By 1780 the British had moved their military forces to the American South.They quickly gained control of South Carolina and Georgia, but the Americans prevented them from taking control of North Carolina. After that, the British commander moved his troops to Yorktown, Virginia. The commander's name was Lord Charles Cornwallis. Both he and George Washington had about 8,000 troops when they met near Yorktown. Cornwallis was expecting more troops to arrive on British ships.

What Cornwallis did not know was that French ships were on their way to Yorktown, too. Their commander was Admiral Francois Comte de Grasse. De Grasse met some of the British ships that Cornwallis was expecting, and he defeated them. The French ships then moved into the Chesapeake Bay, near Yorktown. The Americans and the French began attacking with cannons. Then they fought the British soldiers and-to-hand. Cornwallis knew he had no chance to win without more troops. He surrendered to George Washington on 17 October 1781.

The war was over. American and French forces had captured or killed one-half of the British troops in America. The surviving British troops left Yorktown playing a popular British song called, "The World Turned Upside Down."

How were the Americans able to defeat the most powerful nation in the world? Historians give several reasons:

The Americans were fighting at home, while the British had to bring troops and supplies from across a wide ocean. British officers made mistakes, especially General William Howe. His slowness to take action at the start of the war made it possible for the Americans to survive during two difficult winters.

Another reason was the help the Americans received from the French. Also, the British public had stopped supporting the long and costly war. Finally, historians say America might not have won without the leadership of George Washington. He was honest, brave, and sure that the Americans could win. He never gave up hope that he would reach that goal.
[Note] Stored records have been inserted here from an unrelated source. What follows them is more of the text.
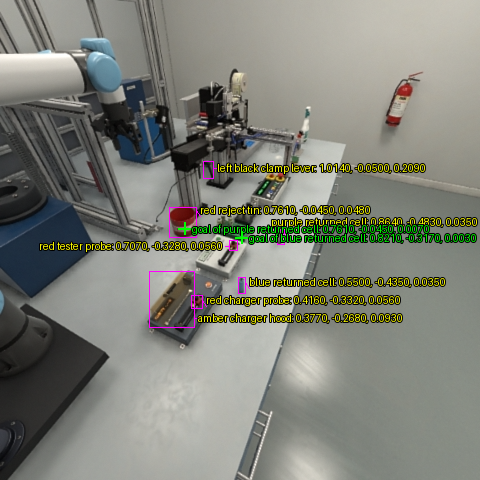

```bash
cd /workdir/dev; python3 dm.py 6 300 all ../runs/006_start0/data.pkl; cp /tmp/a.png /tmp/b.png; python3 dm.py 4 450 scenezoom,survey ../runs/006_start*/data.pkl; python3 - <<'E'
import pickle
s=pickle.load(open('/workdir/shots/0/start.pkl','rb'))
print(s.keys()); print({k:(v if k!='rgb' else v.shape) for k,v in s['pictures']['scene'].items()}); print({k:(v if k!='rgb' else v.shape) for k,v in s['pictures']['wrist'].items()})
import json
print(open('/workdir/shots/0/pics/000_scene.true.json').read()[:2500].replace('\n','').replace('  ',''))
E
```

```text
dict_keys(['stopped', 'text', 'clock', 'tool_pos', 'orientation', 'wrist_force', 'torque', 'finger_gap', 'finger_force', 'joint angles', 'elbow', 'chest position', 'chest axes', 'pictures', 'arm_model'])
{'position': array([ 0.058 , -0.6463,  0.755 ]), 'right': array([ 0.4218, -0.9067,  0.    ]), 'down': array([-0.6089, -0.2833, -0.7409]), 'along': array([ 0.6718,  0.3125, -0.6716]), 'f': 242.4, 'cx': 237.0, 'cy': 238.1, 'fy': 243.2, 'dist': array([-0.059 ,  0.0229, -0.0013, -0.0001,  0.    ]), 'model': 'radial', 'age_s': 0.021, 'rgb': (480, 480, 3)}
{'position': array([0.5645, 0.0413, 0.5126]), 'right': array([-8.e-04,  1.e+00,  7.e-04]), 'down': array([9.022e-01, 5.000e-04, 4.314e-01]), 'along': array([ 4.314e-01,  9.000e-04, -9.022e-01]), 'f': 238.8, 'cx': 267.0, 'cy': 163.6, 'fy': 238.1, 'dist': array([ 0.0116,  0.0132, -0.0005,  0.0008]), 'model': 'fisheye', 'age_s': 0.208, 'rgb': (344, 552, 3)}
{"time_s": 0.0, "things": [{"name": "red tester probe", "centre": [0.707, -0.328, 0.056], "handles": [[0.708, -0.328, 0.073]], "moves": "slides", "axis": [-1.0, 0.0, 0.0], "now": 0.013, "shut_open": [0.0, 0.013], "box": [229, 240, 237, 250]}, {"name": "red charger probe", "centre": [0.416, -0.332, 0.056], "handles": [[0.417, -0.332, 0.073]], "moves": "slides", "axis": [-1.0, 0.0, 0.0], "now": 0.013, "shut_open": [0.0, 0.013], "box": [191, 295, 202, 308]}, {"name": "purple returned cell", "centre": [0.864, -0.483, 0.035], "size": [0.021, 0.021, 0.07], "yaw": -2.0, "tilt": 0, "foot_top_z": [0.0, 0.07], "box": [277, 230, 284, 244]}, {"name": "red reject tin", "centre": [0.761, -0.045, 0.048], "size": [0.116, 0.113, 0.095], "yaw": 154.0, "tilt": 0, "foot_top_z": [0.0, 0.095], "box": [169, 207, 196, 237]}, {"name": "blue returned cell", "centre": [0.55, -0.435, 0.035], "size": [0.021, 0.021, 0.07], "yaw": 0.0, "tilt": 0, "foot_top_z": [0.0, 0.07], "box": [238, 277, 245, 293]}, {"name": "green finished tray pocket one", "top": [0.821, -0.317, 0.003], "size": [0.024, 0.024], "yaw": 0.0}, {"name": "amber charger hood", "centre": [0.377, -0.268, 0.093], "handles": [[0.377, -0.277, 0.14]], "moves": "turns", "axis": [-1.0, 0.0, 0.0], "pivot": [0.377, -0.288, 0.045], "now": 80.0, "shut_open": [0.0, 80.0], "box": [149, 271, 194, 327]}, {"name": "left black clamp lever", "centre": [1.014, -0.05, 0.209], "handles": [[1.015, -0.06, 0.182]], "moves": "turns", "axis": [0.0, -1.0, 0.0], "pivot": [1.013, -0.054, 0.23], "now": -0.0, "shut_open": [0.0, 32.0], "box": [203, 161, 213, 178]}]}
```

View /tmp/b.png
The peace treaty ending the American Revolution was signed in Paris in 1783. The independence of the United States was recognized. Western and northern borders were set. Thirteen colonies were free. Now, they had to become one nation.

The American Revolution raised many questions about the role of government and the place of the military within it. There was no President until 1789, and no Congress as today. A nation was in the making - and it might have failed. But with energy and sense of common purpose, Americans eventually forced the British to sue for peace and grant America its independence.

Frederick Douglass, in his famous speech in New York on July 5, 1852 (he was asked to speak at an event celebrating Independence Day), paid homage to those ideas and the men who gave birth to them:

Fellow Citizens, I am not wanting in respect for the fathers of this republic. The signers of the Declaration of Independence were brave men. They were great men, too-great enough to give frame to a great age. It does not often happen to a nation to raise, at one time, such a number of truly great men. The point from which I am compelled to view them is not, certainly, the most favorable; and yet I cannot contemplate their great deeds with less than admiration. They were statesmen, patriots and heroes, and for the good they did, and the principles they contended for, I will unite with you to honor their memory.

Nevertheless, he also gave voice to the conflict that was still raging in the hearts of many blacks in America at the time. He voiced the dissent of those voiceless ones whose stories for far too many years and far too many times, had gone untold:

I am not included within the pale of this glorious anniversary! Your high independence only reveals the immeasurable distance between us. The blessings in which you, this day, rejoice, are not enjoyed in common. The rich inheritance of justice, liberty, prosperity and independence, bequeathed by your fathers, is shared by you, not by me. The sunlight that brought light and healing to you, has brought stripes and death to me. This Fourth July is yours, not mine. You may rejoice, I must mourn. To drag a man in fetters into the grand illuminated temple of liberty, and call upon him to join you in joyous anthems, were inhuman mockery and sacrilegious irony.